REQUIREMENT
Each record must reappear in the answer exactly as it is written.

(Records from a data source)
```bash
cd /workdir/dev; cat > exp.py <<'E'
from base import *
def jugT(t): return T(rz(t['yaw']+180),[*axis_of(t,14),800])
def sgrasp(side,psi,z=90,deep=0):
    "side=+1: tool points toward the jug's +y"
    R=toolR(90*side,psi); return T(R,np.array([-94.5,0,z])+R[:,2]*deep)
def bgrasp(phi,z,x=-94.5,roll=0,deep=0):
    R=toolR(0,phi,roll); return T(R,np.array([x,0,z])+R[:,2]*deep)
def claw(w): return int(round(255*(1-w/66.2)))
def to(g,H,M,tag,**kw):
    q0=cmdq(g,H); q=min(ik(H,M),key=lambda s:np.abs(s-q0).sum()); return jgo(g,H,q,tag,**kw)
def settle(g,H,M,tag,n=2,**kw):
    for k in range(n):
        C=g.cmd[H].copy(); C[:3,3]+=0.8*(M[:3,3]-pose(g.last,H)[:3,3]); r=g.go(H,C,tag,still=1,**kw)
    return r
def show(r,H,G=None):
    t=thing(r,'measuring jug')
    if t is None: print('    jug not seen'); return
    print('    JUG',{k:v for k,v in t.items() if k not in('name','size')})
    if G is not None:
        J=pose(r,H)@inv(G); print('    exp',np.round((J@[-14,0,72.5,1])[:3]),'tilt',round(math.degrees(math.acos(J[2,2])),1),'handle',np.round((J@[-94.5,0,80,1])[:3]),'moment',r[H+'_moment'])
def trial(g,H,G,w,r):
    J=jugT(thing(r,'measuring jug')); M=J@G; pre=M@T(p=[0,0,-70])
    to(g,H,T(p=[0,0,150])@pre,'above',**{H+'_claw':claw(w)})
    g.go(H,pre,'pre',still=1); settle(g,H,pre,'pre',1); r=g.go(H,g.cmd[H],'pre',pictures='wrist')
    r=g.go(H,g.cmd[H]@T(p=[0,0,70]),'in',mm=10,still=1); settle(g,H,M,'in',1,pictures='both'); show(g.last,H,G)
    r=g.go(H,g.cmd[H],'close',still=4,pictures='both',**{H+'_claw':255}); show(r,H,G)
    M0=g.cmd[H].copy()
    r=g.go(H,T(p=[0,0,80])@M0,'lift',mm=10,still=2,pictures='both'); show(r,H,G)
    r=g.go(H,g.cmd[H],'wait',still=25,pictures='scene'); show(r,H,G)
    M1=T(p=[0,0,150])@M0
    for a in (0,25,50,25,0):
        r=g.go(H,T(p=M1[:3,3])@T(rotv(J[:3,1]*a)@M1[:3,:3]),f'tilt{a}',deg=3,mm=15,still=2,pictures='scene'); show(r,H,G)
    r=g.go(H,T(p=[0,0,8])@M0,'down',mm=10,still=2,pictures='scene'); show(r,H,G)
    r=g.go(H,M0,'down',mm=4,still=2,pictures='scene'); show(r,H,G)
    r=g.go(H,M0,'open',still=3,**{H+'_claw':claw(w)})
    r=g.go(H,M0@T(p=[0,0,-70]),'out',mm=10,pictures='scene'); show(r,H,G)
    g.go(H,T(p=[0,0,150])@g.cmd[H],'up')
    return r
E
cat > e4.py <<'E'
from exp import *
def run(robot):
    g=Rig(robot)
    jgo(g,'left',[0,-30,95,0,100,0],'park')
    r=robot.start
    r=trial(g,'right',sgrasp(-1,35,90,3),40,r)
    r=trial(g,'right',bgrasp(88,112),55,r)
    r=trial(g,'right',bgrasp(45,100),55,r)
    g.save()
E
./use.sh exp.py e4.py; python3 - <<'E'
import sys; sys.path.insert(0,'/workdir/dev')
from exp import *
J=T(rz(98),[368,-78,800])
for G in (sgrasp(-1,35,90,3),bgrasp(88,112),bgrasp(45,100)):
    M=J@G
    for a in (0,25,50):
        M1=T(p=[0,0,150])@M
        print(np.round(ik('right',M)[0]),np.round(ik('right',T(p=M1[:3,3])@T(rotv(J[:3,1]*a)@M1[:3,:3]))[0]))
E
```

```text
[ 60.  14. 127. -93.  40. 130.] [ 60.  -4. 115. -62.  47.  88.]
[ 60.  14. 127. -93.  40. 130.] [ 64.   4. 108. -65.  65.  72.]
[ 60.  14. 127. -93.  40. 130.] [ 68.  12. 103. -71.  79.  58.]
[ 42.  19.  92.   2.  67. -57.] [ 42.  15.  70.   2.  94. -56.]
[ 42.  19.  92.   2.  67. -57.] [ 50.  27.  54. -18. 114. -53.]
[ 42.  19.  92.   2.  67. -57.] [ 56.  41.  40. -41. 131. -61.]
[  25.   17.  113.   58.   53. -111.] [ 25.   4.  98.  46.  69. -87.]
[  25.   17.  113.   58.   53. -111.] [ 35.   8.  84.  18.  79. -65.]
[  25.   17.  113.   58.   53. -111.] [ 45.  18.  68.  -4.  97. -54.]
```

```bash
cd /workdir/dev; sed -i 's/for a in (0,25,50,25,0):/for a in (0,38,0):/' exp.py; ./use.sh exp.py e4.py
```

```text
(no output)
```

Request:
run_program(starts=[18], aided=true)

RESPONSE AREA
```bash
cd /workdir/dev; cat > exp.py <<'E'
from base import *
def jugT(t): return T(rz(t['yaw']+180),[*axis_of(t,14),800])
def sgrasp(side,psi,z=90,deep=0):
    "side=+1: tool points toward the jug's +y"
    R=toolR(90*side,psi); return T(R,np.array([-94.5,0,z])+R[:,2]*deep)
def bgrasp(phi,z,x=-94.5,roll=0,deep=0):
    R=toolR(0,phi,roll); return T(R,np.array([x,0,z])+R[:,2]*deep)
def claw(w): return int(round(255*(1-w/66.2)))
def to(g,H,M,tag,**kw):
    q0=cmdq(g,H); q=min(ik(H,M),key=lambda s:np.abs(s-q0).sum()); return jgo(g,H,q,tag,**kw)
def settle(g,H,M,tag,n=2,**kw):
    for k in range(n):
        C=g.cmd[H].copy(); C[:3,3]+=0.8*(M[:3,3]-pose(g.last,H)[:3,3]); r=g.go(H,C,tag,still=1,**kw)
    return r
def show(r,H,G=None):
    t=thing(r,'measuring jug')
    if t is None: print('    jug not seen'); return
    print('    JUG',{k:v for k,v in t.items() if k not in('name','size')})
    if G is not None:
        J=pose(r,H)@inv(G); print('    exp',np.round((J@[-14,0,72.5,1])[:3]),'tilt',round(math.degrees(math.acos(J[2,2])),1),'handle',np.round((J@[-94.5,0,80,1])[:3]),'moment',r[H+'_moment'])
def trial(g,H,G,w,r):
    J=jugT(thing(r,'measuring jug')); M=J@G; pre=M@T(p=[0,0,-70])
    to(g,H,T(p=[0,0,150])@pre,'above',**{H+'_claw':claw(w)})
    g.go(H,pre,'pre',still=1); settle(g,H,pre,'pre',1); r=g.go(H,g.cmd[H],'pre',pictures='wrist')
    r=g.go(H,g.cmd[H]@T(p=[0,0,70]),'in',mm=10,still=1); settle(g,H,M,'in',1,pictures='both'); show(g.last,H,G)
    r=g.go(H,g.cmd[H],'close',still=4,pictures='both',**{H+'_claw':255}); show(r,H,G)
    M0=g.cmd[H].copy()
    r=g.go(H,T(p=[0,0,80])@M0,'lift',mm=10,still=2,pictures='both'); show(r,H,G)
    r=g.go(H,g.cmd[H],'wait',still=25,pictures='scene'); show(r,H,G)
    M1=T(p=[0,0,150])@M0
    for a in (0,25,50,25,0):
        r=g.go(H,T(p=M1[:3,3])@T(rotv(J[:3,1]*a)@M1[:3,:3]),f'tilt{a}',deg=3,mm=15,still=2,pictures='scene'); show(r,H,G)
    r=g.go(H,T(p=[0,0,8])@M0,'down',mm=10,still=2,pictures='scene'); show(r,H,G)
    r=g.go(H,M0,'down',mm=4,still=2,pictures='scene'); show(r,H,G)
    r=g.go(H,M0,'open',still=3,**{H+'_claw':claw(w)})
    r=g.go(H,M0@T(p=[0,0,-70]),'out',mm=10,pictures='scene'); show(r,H,G)
    g.go(H,T(p=[0,0,150])@g.cmd[H],'up')
    return r
E
cat > e4.py <<'E'
from exp import *
def run(robot):
    g=Rig(robot)
    jgo(g,'left',[0,-30,95,0,100,0],'park')
    r=robot.start
    r=trial(g,'right',sgrasp(-1,35,90,3),40,r)
    r=trial(g,'right',bgrasp(88,112),55,r)
    r=trial(g,'right',bgrasp(45,100),55,r)
    g.save()
E
./use.sh exp.py e4.py; python3 - <<'E'
import sys; sys.path.insert(0,'/workdir/dev')
from exp import *
J=T(rz(98),[368,-78,800])
for G in (sgrasp(-1,35,90,3),bgrasp(88,112),bgrasp(45,100)):
    M=J@G
    for a in (0,25,50):
        M1=T(p=[0,0,150])@M
        print(np.round(ik('right',M)[0]),np.round(ik('right',T(p=M1[:3,3])@T(rotv(J[:3,1]*a)@M1[:3,:3]))[0]))
E
```

```text
[ 60.  14. 127. -93.  40. 130.] [ 60.  -4. 115. -62.  47.  88.]
[ 60.  14. 127. -93.  40. 130.] [ 64.   4. 108. -65.  65.  72.]
[ 60.  14. 127. -93.  40. 130.] [ 68.  12. 103. -71.  79.  58.]
[ 42.  19.  92.   2.  67. -57.] [ 42.  15.  70.   2.  94. -56.]
[ 42.  19.  92.   2.  67. -57.] [ 50.  27.  54. -18. 114. -53.]
[ 42.  19.  92.   2.  67. -57.] [ 56.  41.  40. -41. 131. -61.]
[  25.   17.  113.   58.   53. -111.] [ 25.   4.  98.  46.  69. -87.]
[  25.   17.  113.   58.   53. -111.] [ 35.   8.  84.  18.  79. -65.]
[  25.   17.  113.   58.   53. -111.] [ 45.  18.  68.  -4.  97. -54.]
```

```bash
cd /workdir/dev; sed -i 's/for a in (0,25,50,25,0):/for a in (0,38,0):/' exp.py; ./use.sh exp.py e4.py
```

```text
(no output)
```

Request:
run_program(starts=[18], aided=true)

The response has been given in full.